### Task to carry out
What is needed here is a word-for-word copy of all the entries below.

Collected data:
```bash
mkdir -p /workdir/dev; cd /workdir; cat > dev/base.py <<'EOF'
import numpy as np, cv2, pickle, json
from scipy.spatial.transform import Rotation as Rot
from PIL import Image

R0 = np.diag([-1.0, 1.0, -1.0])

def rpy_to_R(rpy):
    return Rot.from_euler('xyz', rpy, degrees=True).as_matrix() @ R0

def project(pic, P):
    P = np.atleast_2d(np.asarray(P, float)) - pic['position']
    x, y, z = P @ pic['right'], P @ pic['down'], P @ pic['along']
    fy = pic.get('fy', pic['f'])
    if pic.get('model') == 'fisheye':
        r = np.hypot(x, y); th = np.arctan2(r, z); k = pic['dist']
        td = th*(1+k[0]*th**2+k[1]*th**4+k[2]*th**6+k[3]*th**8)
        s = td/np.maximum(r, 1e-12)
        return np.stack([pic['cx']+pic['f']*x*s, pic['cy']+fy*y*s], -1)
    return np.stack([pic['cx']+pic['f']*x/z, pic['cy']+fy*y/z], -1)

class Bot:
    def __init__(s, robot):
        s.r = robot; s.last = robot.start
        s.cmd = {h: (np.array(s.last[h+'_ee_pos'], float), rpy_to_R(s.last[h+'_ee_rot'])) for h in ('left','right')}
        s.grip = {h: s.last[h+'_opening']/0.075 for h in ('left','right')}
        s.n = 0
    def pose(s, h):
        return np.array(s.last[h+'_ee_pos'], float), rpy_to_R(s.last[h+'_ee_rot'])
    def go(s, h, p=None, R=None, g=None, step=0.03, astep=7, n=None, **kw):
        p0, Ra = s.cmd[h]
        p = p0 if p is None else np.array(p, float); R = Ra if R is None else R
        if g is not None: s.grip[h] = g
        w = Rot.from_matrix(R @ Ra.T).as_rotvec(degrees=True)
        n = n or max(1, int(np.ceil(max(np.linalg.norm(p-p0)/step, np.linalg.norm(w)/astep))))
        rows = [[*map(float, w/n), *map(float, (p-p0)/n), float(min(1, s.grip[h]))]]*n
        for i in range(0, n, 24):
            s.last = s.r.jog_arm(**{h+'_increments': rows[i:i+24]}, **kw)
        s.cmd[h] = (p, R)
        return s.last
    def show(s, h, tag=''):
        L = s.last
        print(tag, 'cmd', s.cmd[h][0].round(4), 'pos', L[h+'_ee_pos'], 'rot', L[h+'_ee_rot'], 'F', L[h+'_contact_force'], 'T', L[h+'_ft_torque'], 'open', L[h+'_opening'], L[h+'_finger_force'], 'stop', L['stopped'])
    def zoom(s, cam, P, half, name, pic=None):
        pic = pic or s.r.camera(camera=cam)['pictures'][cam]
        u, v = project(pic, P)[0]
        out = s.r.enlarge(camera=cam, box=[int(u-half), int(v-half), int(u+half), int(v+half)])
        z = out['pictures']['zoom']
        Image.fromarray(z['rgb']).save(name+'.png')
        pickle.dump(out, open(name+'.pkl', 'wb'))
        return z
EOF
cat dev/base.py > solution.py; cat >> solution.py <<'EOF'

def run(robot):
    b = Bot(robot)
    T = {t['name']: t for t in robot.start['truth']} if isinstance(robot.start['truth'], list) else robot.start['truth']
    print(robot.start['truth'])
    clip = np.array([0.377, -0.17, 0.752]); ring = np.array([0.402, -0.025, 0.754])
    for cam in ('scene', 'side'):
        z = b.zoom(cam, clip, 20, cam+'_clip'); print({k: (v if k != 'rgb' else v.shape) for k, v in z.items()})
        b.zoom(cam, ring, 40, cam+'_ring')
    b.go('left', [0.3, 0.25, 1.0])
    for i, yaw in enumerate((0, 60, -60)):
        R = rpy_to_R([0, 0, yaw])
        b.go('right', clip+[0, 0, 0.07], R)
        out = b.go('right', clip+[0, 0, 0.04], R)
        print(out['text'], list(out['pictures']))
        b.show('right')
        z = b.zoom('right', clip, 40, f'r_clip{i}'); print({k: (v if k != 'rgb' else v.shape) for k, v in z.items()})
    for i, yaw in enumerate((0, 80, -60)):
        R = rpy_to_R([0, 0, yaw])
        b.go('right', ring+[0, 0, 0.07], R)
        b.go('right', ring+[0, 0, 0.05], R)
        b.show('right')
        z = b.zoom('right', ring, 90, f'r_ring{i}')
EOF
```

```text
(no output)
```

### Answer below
```bash
mkdir -p /workdir/dev; cd /workdir; cat > dev/base.py <<'EOF'
import numpy as np, cv2, pickle, json
from scipy.spatial.transform import Rotation as Rot
from PIL import Image

R0 = np.diag([-1.0, 1.0, -1.0])

def rpy_to_R(rpy):
    return Rot.from_euler('xyz', rpy, degrees=True).as_matrix() @ R0

def project(pic, P):
    P = np.atleast_2d(np.asarray(P, float)) - pic['position']
    x, y, z = P @ pic['right'], P @ pic['down'], P @ pic['along']
    fy = pic.get('fy', pic['f'])
    if pic.get('model') == 'fisheye':
        r = np.hypot(x, y); th = np.arctan2(r, z); k = pic['dist']
        td = th*(1+k[0]*th**2+k[1]*th**4+k[2]*th**6+k[3]*th**8)
        s = td/np.maximum(r, 1e-12)
        return np.stack([pic['cx']+pic['f']*x*s, pic['cy']+fy*y*s], -1)
    return np.stack([pic['cx']+pic['f']*x/z, pic['cy']+fy*y/z], -1)

class Bot:
    def __init__(s, robot):
        s.r = robot; s.last = robot.start
        s.cmd = {h: (np.array(s.last[h+'_ee_pos'], float), rpy_to_R(s.last[h+'_ee_rot'])) for h in ('left','right')}
        s.grip = {h: s.last[h+'_opening']/0.075 for h in ('left','right')}
        s.n = 0
    def pose(s, h):
        return np.array(s.last[h+'_ee_pos'], float), rpy_to_R(s.last[h+'_ee_rot'])
    def go(s, h, p=None, R=None, g=None, step=0.03, astep=7, n=None, **kw):
        p0, Ra = s.cmd[h]
        p = p0 if p is None else np.array(p, float); R = Ra if R is None else R
        if g is not None: s.grip[h] = g
        w = Rot.from_matrix(R @ Ra.T).as_rotvec(degrees=True)
        n = n or max(1, int(np.ceil(max(np.linalg.norm(p-p0)/step, np.linalg.norm(w)/astep))))
        rows = [[*map(float, w/n), *map(float, (p-p0)/n), float(min(1, s.grip[h]))]]*n
        for i in range(0, n, 24):
            s.last = s.r.jog_arm(**{h+'_increments': rows[i:i+24]}, **kw)
        s.cmd[h] = (p, R)
        return s.last
    def show(s, h, tag=''):
        L = s.last
        print(tag, 'cmd', s.cmd[h][0].round(4), 'pos', L[h+'_ee_pos'], 'rot', L[h+'_ee_rot'], 'F', L[h+'_contact_force'], 'T', L[h+'_ft_torque'], 'open', L[h+'_opening'], L[h+'_finger_force'], 'stop', L['stopped'])
    def zoom(s, cam, P, half, name, pic=None):
        pic = pic or s.r.camera(camera=cam)['pictures'][cam]
        u, v = project(pic, P)[0]
        out = s.r.enlarge(camera=cam, box=[int(u-half), int(v-half), int(u+half), int(v+half)])
        z = out['pictures']['zoom']
        Image.fromarray(z['rgb']).save(name+'.png')
        pickle.dump(out, open(name+'.pkl', 'wb'))
        return z
EOF
cat dev/base.py > solution.py; cat >> solution.py <<'EOF'

def run(robot):
    b = Bot(robot)
    T = {t['name']: t for t in robot.start['truth']} if isinstance(robot.start['truth'], list) else robot.start['truth']
    print(robot.start['truth'])
    clip = np.array([0.377, -0.17, 0.752]); ring = np.array([0.402, -0.025, 0.754])
    for cam in ('scene', 'side'):
        z = b.zoom(cam, clip, 20, cam+'_clip'); print({k: (v if k != 'rgb' else v.shape) for k, v in z.items()})
        b.zoom(cam, ring, 40, cam+'_ring')
    b.go('left', [0.3, 0.25, 1.0])
    for i, yaw in enumerate((0, 60, -60)):
        R = rpy_to_R([0, 0, yaw])
        b.go('right', clip+[0, 0, 0.07], R)
        out = b.go('right', clip+[0, 0, 0.04], R)
        print(out['text'], list(out['pictures']))
        b.show('right')
        z = b.zoom('right', clip, 40, f'r_clip{i}'); print({k: (v if k != 'rgb' else v.shape) for k, v in z.items()})
    for i, yaw in enumerate((0, 80, -60)):
        R = rpy_to_R([0, 0, yaw])
        b.go('right', ring+[0, 0, 0.07], R)
        b.go('right', ring+[0, 0, 0.05], R)
        b.show('right')
        z = b.zoom('right', ring, 90, f'r_ring{i}')
EOF
```

```text
(no output)
```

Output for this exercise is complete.